Famosos

Com vários criminosos incluídos, Deolane Bezerra foi parar na lista vermelha da Interpol

A inclusão de Deolane Bezerra na lista de Difusão Vermelha da Interpol reacendeu o debate sobre o funcionamento desse mecanismo internacional de busca. A influenciadora, investigada na Operação Vérnix por suposta lavagem de dinheiro ligada ao crime organizado, teve seu nome incluído no alerta enquanto estava na Itália. Seu retorno ao Brasil e a prisão subsequente ilustram como a ferramenta pode pressionar fugitivos, mas também levantam questões sobre quem realmente integra esse sistema global de alertas policiais.

A Red Notice da Interpol não se trata de uma lista de “mais procurados” no estilo de rankings sensacionalistas, mas de um pedido formal de cooperação entre forças policiais de diferentes países. Emitida a pedido de uma nação membro, a difusão vermelha visa localizar e prender provisoriamente indivíduos com mandados de prisão válidos, facilitando eventual extradição. No caso de crimes graves como tráfico de drogas, homicídio, lavagem de dinheiro e participação em organizações criminosas, o mecanismo se torna especialmente ativo.

Criminosos são, de fato, os principais alvos desse instrumento. Para que uma pessoa seja incluída, é necessário um mandado de prisão emitido por autoridade judicial competente e a caracterização do delito como crime comum grave, com pena mínima estabelecida. A Interpol analisa os pedidos para evitar abusos, rejeitando aqueles que possam configurar perseguição política, religiosa ou de outra natureza vedada pelo seu estatuto. Assim, traficantes internacionais, assassinos foragidos e líderes de facções que cruzam fronteiras frequentemente recebem o alerta vermelho.

Nem todos os grandes nomes do crime organizado, porém, aparecem na lista. Muitos atuam de dentro de presídios, operam sem sair do território nacional ou ainda não possuem condenação ou mandado internacional. A inclusão depende de iniciativa do país de origem e da aprovação do Secretariado-Geral da Interpol, o que torna o processo seletivo e condicionado a aspectos operacionais e diplomáticos. Isso explica por que alguns dos criminosos mais perigosos do mundo permanecem fora do radar visível da organização.

A ferramenta ganhou relevância com o aumento da globalização do crime. Organizações como o PCC e cartéis latino-americanos expandiram operações para Europa, África e Ásia, tornando a cooperação policial indispensável. Casos emblemáticos de traficantes e lavadores de dinheiro capturados graças a Red Notices demonstram a eficácia do sistema quando bem articulado entre polícias e autoridades judiciárias.

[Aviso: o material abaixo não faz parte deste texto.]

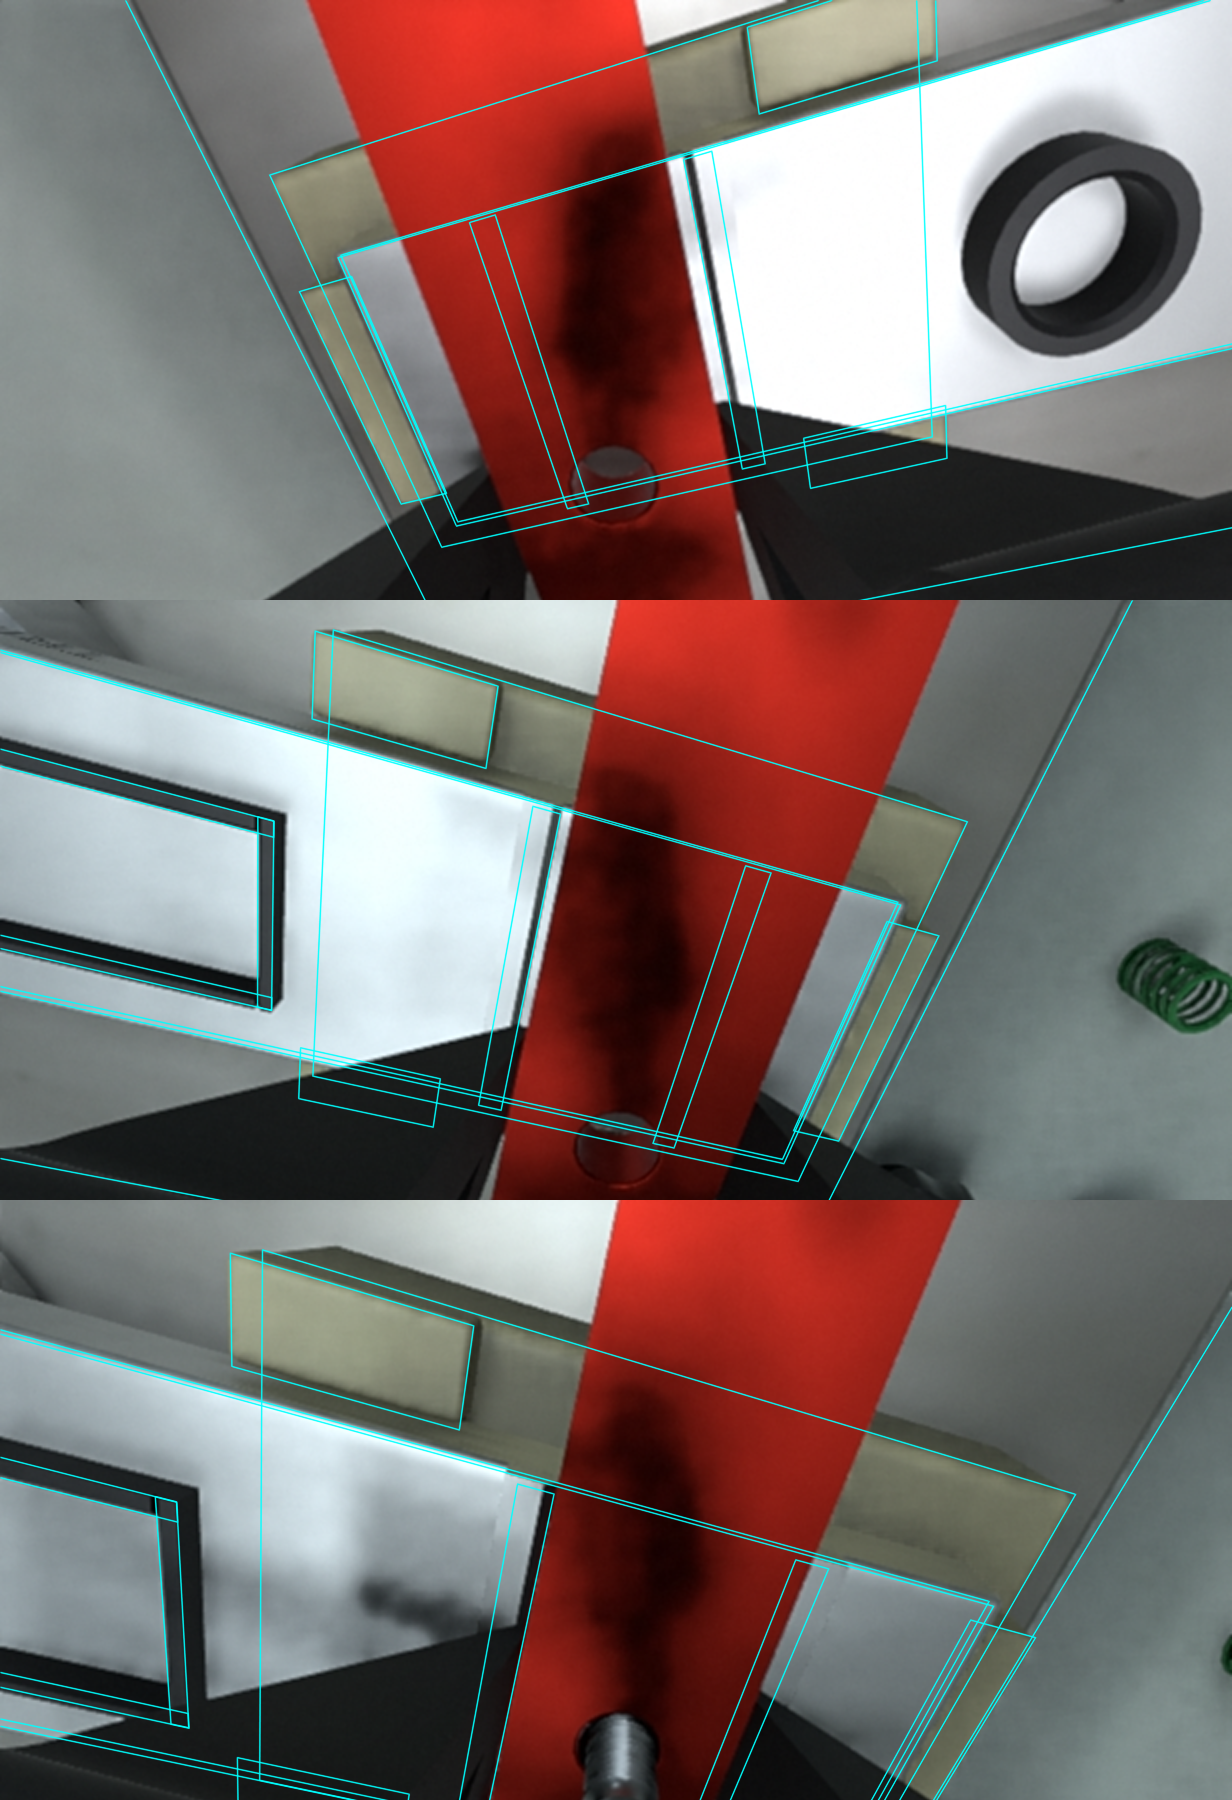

Especialistas destacam que a lista não possui caráter punitivo em si, mas sim preventivo e investigativo. Ela permite que agentes em aeroportos, fronteiras e delegacias de dezenas de países acessem informações em tempo real. No entanto, a efetividade depende da vontade política dos governos envolvidos e da agilidade nos processos de extradição, que muitas vezes enfrentam barreiras legais e burocráticas.

Em um mundo cada vez mais conectado, a Red Notice da Interpol representa uma das poucas respostas institucionais robustas ao crime transnacional. O caso recente de Deolane Bezerra serve como lembrete de que, mesmo personalidades públicas, não estão imunes ao alcance da justiça quando cruzam fronteiras para escapar de investigações sérias. O mecanismo reforça que a impunidade, em casos de crimes graves, encontra limites cada vez mais estreitos no âmbito internacional.